Last night we had one of our remote pops get a pretty direct lightning
hit. We get stuff damaged by lightning from time to time, but this was
an
interesting one.
We had a power metering device, UPS, cisco 26xx, PM3, remote power
manager, hub, and two Alvarion radio links. The building owner checked
to
make sure there were no fires, and one of our staff went there and
unplugged things till morning. I figured it was all toast and grabbed
some
spare equipment on the way to work.
First things... One antenna on the tower had a hole blown in it and
melted
metal was visible. Indoors, the radios spot-welded themselves to the
rack
shelf they were on. This was inches from the PM3. Most of the fuses in
the
telco T1 smartjacks were toasted and they had to replace cards in a T1
repeater as well, and they had to replace a bunch of gas tube
arrestors.
Neighbors lost phone lines.

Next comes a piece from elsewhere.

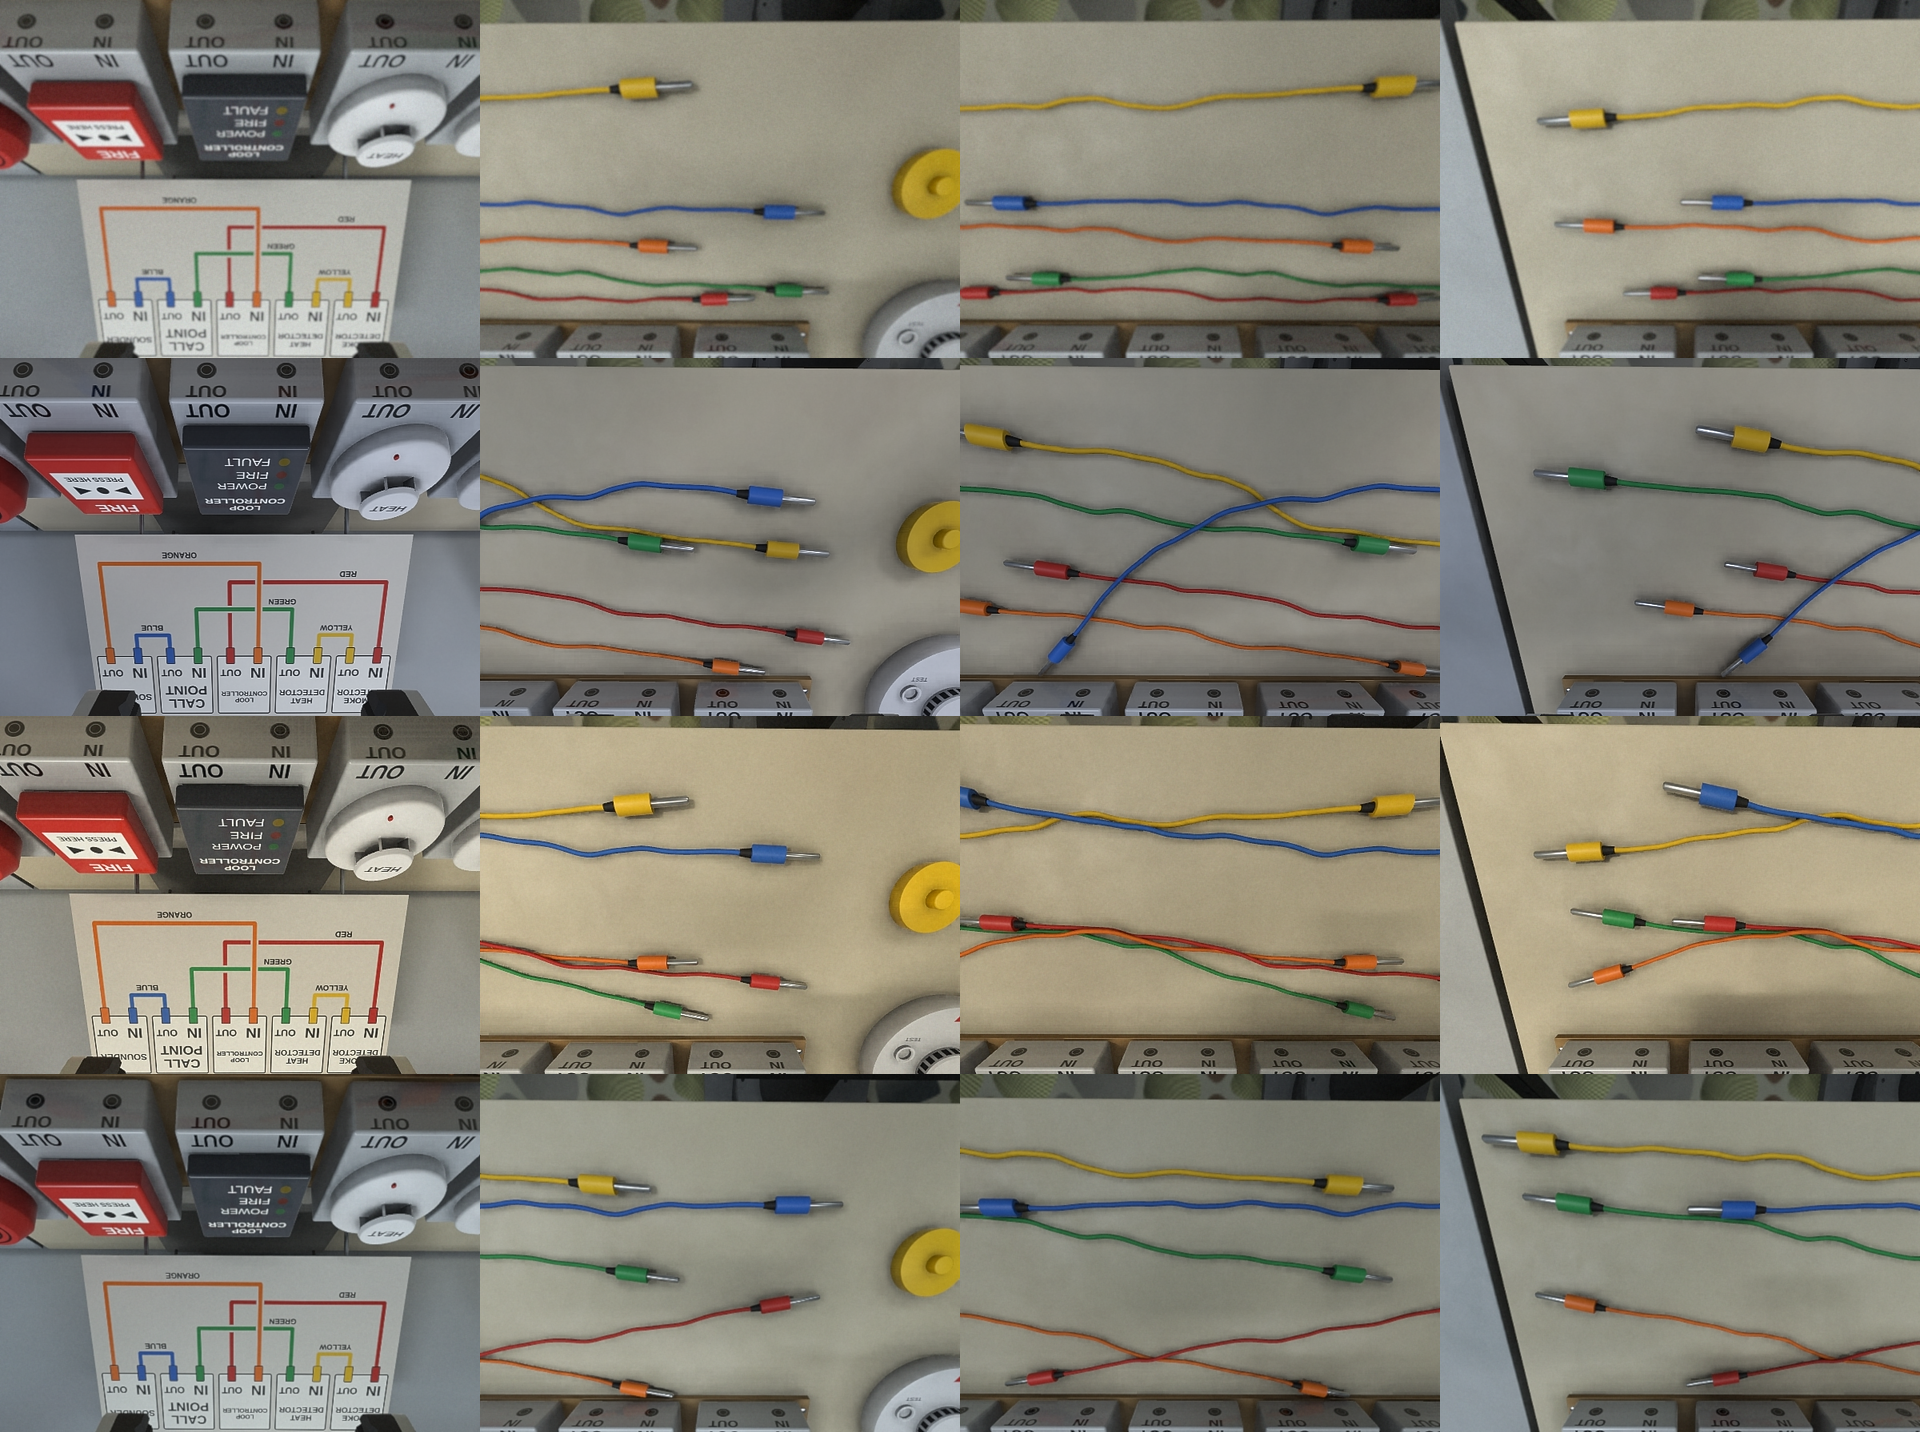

I'm glad I was not there, even though I
think
lightning is damn cool to observe.
The power meter was totally smoked but still working. We won't reuse
it.
The shelf the radios were on has scorch marks on it and on it's rack
ears.
The PM3 racks ear screws were scorched.
The UPS had scorch marks on it's rack ear holes. The hub got a few bad
ports out of the deal. The electric outlet was scorched. Nastiness in
all
the possible electrical paths. Yes, our coax had arrestors on it.
We took things back to the office and tested. The PM3 is fine, except
for
some black marks as in the picture. It's taking calls now, less than
24
hours later. The Cisco, UPS, and remote power manager are all fine. We
put
new radios, coax & antennae, new hub, and new power meter and are back
in
business. We're still using the same rack and shelf with
character-rich
scars on it now.
I think having everything bolted to a rack provided a good common
ground
for the equipment and prevented each piece of gear from toasting the
next
piece in line because they were all bolted together. The pm3 is
basically
a faraday cage inside of a faraday cage, so it managed well, but I'm
still
suprised it didn't ruin an ethernet or T1 ports. The cisco had a
straight
ethernet cable to a radio and still survived suprisingly.